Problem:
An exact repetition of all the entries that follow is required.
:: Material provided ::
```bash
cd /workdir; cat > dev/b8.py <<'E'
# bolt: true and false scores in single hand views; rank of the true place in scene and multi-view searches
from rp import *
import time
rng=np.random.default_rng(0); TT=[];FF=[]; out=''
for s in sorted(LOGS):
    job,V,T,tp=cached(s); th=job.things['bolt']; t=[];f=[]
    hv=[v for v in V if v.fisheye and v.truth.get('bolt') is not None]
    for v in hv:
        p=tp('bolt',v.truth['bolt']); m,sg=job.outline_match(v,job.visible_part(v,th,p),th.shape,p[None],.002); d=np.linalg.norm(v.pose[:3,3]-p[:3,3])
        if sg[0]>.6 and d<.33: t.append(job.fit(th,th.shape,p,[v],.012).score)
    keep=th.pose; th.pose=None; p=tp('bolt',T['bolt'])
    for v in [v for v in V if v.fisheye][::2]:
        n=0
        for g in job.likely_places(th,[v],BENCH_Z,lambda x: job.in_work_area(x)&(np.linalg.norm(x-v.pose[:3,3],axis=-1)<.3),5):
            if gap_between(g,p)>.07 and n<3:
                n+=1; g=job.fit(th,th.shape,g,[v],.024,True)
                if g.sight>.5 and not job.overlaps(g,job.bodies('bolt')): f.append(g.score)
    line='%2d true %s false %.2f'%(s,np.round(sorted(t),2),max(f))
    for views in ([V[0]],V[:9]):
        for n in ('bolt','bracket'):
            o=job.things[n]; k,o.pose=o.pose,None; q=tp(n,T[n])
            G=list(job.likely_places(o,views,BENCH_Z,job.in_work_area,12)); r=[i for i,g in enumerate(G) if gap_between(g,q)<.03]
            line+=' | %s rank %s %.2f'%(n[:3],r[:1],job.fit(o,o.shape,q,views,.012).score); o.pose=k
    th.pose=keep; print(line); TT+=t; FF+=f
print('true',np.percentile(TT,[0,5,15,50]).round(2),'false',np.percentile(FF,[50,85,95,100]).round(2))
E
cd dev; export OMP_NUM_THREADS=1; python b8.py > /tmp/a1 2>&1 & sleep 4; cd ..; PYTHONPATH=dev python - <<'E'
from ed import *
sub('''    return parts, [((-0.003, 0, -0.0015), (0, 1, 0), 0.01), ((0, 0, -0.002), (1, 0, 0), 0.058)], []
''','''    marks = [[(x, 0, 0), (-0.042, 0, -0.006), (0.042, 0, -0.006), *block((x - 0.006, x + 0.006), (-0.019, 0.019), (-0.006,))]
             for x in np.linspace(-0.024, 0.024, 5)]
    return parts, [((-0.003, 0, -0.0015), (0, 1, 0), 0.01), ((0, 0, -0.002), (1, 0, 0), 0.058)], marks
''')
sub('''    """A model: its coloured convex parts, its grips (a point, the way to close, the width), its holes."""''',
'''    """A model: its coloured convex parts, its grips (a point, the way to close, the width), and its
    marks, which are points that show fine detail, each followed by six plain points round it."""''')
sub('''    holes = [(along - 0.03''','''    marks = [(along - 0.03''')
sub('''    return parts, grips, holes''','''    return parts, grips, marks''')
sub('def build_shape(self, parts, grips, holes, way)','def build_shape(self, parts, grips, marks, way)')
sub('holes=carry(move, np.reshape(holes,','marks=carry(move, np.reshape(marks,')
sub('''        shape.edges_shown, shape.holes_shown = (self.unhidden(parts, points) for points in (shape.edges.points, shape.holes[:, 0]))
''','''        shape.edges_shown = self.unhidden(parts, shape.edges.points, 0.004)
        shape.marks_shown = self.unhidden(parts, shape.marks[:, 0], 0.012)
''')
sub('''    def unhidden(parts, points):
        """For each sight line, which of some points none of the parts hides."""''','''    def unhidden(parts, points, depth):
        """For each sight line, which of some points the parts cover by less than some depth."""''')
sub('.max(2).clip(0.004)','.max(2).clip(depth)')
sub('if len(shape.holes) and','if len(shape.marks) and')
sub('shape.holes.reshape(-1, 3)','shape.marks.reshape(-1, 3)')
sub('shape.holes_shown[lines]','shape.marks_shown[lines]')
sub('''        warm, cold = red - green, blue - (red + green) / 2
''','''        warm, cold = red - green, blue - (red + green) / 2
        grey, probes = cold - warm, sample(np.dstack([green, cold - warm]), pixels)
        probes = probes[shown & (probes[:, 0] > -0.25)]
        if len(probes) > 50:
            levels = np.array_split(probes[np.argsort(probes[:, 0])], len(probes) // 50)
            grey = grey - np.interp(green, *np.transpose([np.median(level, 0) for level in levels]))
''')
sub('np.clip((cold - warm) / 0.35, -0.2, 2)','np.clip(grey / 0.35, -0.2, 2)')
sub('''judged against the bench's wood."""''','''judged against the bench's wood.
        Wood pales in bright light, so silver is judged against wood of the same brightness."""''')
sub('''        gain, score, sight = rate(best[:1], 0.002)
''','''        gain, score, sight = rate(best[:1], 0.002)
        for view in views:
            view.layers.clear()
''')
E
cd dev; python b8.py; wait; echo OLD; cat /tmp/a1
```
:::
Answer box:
```bash
cd /workdir; cat > dev/b8.py <<'E'
# bolt: true and false scores in single hand views; rank of the true place in scene and multi-view searches
from rp import *
import time
rng=np.random.default_rng(0); TT=[];FF=[]; out=''
for s in sorted(LOGS):
    job,V,T,tp=cached(s); th=job.things['bolt']; t=[];f=[]
    hv=[v for v in V if v.fisheye and v.truth.get('bolt') is not None]
    for v in hv:
        p=tp('bolt',v.truth['bolt']); m,sg=job.outline_match(v,job.visible_part(v,th,p),th.shape,p[None],.002); d=np.linalg.norm(v.pose[:3,3]-p[:3,3])
        if sg[0]>.6 and d<.33: t.append(job.fit(th,th.shape,p,[v],.012).score)
    keep=th.pose; th.pose=None; p=tp('bolt',T['bolt'])
    for v in [v for v in V if v.fisheye][::2]:
        n=0
        for g in job.likely_places(th,[v],BENCH_Z,lambda x: job.in_work_area(x)&(np.linalg.norm(x-v.pose[:3,3],axis=-1)<.3),5):
            if gap_between(g,p)>.07 and n<3:
                n+=1; g=job.fit(th,th.shape,g,[v],.024,True)
                if g.sight>.5 and not job.overlaps(g,job.bodies('bolt')): f.append(g.score)
    line='%2d true %s false %.2f'%(s,np.round(sorted(t),2),max(f))
    for views in ([V[0]],V[:9]):
        for n in ('bolt','bracket'):
            o=job.things[n]; k,o.pose=o.pose,None; q=tp(n,T[n])
            G=list(job.likely_places(o,views,BENCH_Z,job.in_work_area,12)); r=[i for i,g in enumerate(G) if gap_between(g,q)<.03]
            line+=' | %s rank %s %.2f'%(n[:3],r[:1],job.fit(o,o.shape,q,views,.012).score); o.pose=k
    th.pose=keep; print(line); TT+=t; FF+=f
print('true',np.percentile(TT,[0,5,15,50]).round(2),'false',np.percentile(FF,[50,85,95,100]).round(2))
E
cd dev; export OMP_NUM_THREADS=1; python b8.py > /tmp/a1 2>&1 & sleep 4; cd ..; PYTHONPATH=dev python - <<'E'
from ed import *
sub('''    return parts, [((-0.003, 0, -0.0015), (0, 1, 0), 0.01), ((0, 0, -0.002), (1, 0, 0), 0.058)], []
''','''    marks = [[(x, 0, 0), (-0.042, 0, -0.006), (0.042, 0, -0.006), *block((x - 0.006, x + 0.006), (-0.019, 0.019), (-0.006,))]
             for x in np.linspace(-0.024, 0.024, 5)]
    return parts, [((-0.003, 0, -0.0015), (0, 1, 0), 0.01), ((0, 0, -0.002), (1, 0, 0), 0.058)], marks
''')
sub('''    """A model: its coloured convex parts, its grips (a point, the way to close, the width), its holes."""''',
'''    """A model: its coloured convex parts, its grips (a point, the way to close, the width), and its
    marks, which are points that show fine detail, each followed by six plain points round it."""''')
sub('''    holes = [(along - 0.03''','''    marks = [(along - 0.03''')
sub('''    return parts, grips, holes''','''    return parts, grips, marks''')
sub('def build_shape(self, parts, grips, holes, way)','def build_shape(self, parts, grips, marks, way)')
sub('holes=carry(move, np.reshape(holes,','marks=carry(move, np.reshape(marks,')
sub('''        shape.edges_shown, shape.holes_shown = (self.unhidden(parts, points) for points in (shape.edges.points, shape.holes[:, 0]))
''','''        shape.edges_shown = self.unhidden(parts, shape.edges.points, 0.004)
        shape.marks_shown = self.unhidden(parts, shape.marks[:, 0], 0.012)
''')
sub('''    def unhidden(parts, points):
        """For each sight line, which of some points none of the parts hides."""''','''    def unhidden(parts, points, depth):
        """For each sight line, which of some points the parts cover by less than some depth."""''')
sub('.max(2).clip(0.004)','.max(2).clip(depth)')
sub('if len(shape.holes) and','if len(shape.marks) and')
sub('shape.holes.reshape(-1, 3)','shape.marks.reshape(-1, 3)')
sub('shape.holes_shown[lines]','shape.marks_shown[lines]')
sub('''        warm, cold = red - green, blue - (red + green) / 2
''','''        warm, cold = red - green, blue - (red + green) / 2
        grey, probes = cold - warm, sample(np.dstack([green, cold - warm]), pixels)
        probes = probes[shown & (probes[:, 0] > -0.25)]
        if len(probes) > 50:
            levels = np.array_split(probes[np.argsort(probes[:, 0])], len(probes) // 50)
            grey = grey - np.interp(green, *np.transpose([np.median(level, 0) for level in levels]))
''')
sub('np.clip((cold - warm) / 0.35, -0.2, 2)','np.clip(grey / 0.35, -0.2, 2)')
sub('''judged against the bench's wood."""''','''judged against the bench's wood.
        Wood pales in bright light, so silver is judged against wood of the same brightness."""''')
sub('''        gain, score, sight = rate(best[:1], 0.002)
''','''        gain, score, sight = rate(best[:1], 0.002)
        for view in views:
            view.layers.clear()
''')
E
cd dev; python b8.py; wait; echo OLD; cat /tmp/a1
```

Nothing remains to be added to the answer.